Наконец — состоялся, и он с успехом, почти триумфом выступил, о выступлении его писали и говорили в разных странах Европы. Снова возникла надежда на равноправие униатов и православных, а следовательно, и возвращение к вере отцов тех, кого склонили в инославие обманом или насильно. Он вернулся домой в хорошем настроении, приказал поварихе готовить праздничный ужин и тут увидел конверт на письменном столе. Тотчас узнал твердый почерк отца.
Отец писал о том, что мать не дождалась его.
В юности, когда учился в Киево-Могилянской академии, когда постригался в монахи и думал о смерти, надеялся, что сам сопроводит ее душу на небеса. Мать тоже просила об этом.
Он решил поехать в Нежин к сороковому дню кончины, чтобы лично отслужить молебен за ее душу, но снова не получилось: вынужден был бежать в эти дни из Могилева в Смоленск. Не смог поехать и на годовщину. А еще полгода спустя старший брат сообщил о смерти отца.

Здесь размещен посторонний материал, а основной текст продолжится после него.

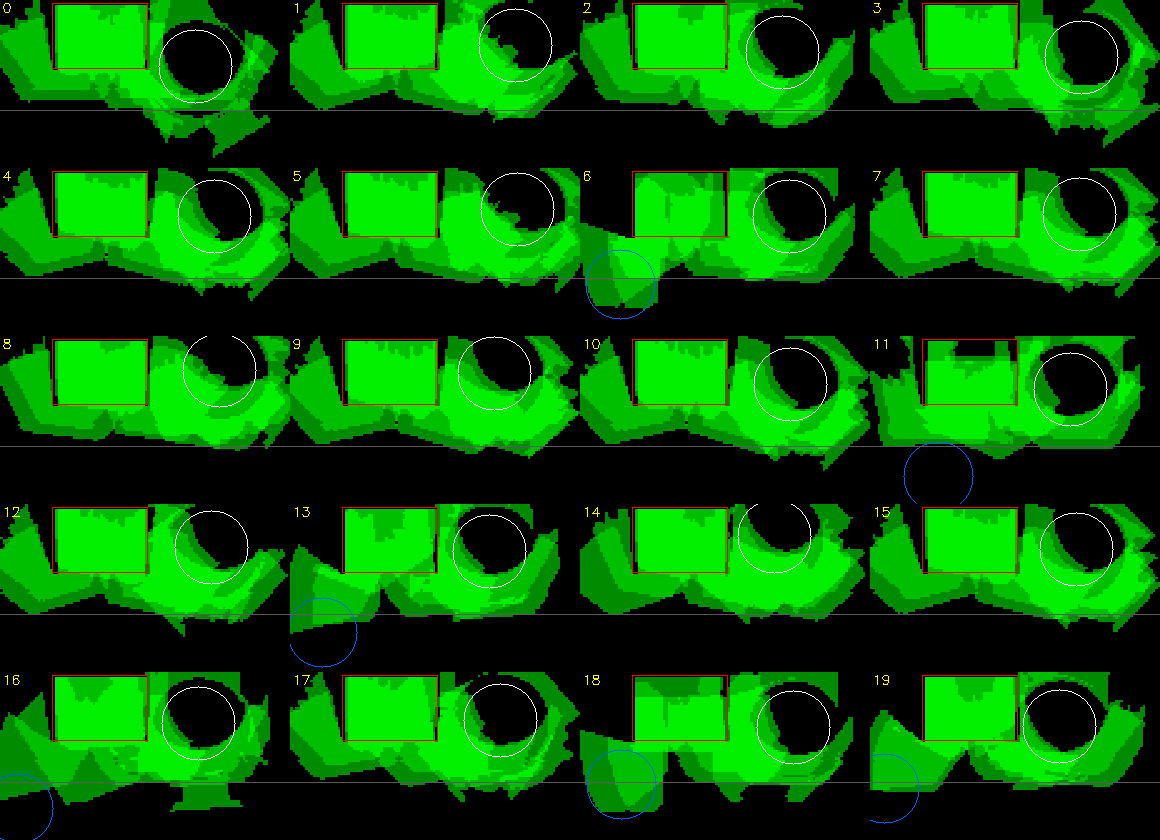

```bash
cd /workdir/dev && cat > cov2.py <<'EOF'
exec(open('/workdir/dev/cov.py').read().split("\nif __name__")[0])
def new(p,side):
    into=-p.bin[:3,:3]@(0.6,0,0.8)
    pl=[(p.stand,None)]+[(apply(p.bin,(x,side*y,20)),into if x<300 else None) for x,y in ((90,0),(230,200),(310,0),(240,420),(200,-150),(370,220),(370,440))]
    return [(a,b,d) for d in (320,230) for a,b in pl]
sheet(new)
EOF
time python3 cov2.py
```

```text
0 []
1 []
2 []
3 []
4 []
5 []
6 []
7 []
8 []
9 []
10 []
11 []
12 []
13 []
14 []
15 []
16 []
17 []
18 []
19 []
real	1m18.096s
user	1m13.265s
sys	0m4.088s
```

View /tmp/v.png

Этот грех — грех равнодушия, грех малой любви к родителям и терзал его душу. Но как ты тепл, а не горяч и не холоден, то извергну тебя из уст Моих.
Теперь же не было причин откладывать поездку — хотя бы поклониться общей могиле. Не так уж далека встреча с ними в иных уже краях. Может быть, на один грех удастся облегчить душу.
И — выбрался, на почтовых. Почти четверо суток заняла дорога. Когда переезжали Остер, попросил остановиться, вышел. О Боже, неужели он в самом деле купался в этой реке? В самом деле бегал по этим улицам, жил в этом доме?
Стоял перед калиткой и не решался отворить ее. Входить не хотелось, вдруг почувствовал, что без отца и матери его родной дом мертв.
— Кто-то там у нас стоит перед калиткой, — послышался женский голос с сильным малороссийским выговором.
— Есть не просит? — это был голос брата Андрия. — Пускай стоит. — Он всегда во всем находил смешное.
И сразу стало легко и даже весело.
— Если и попрошу, — ответил громко и тоже весело, — то не много. Последнее не возьму.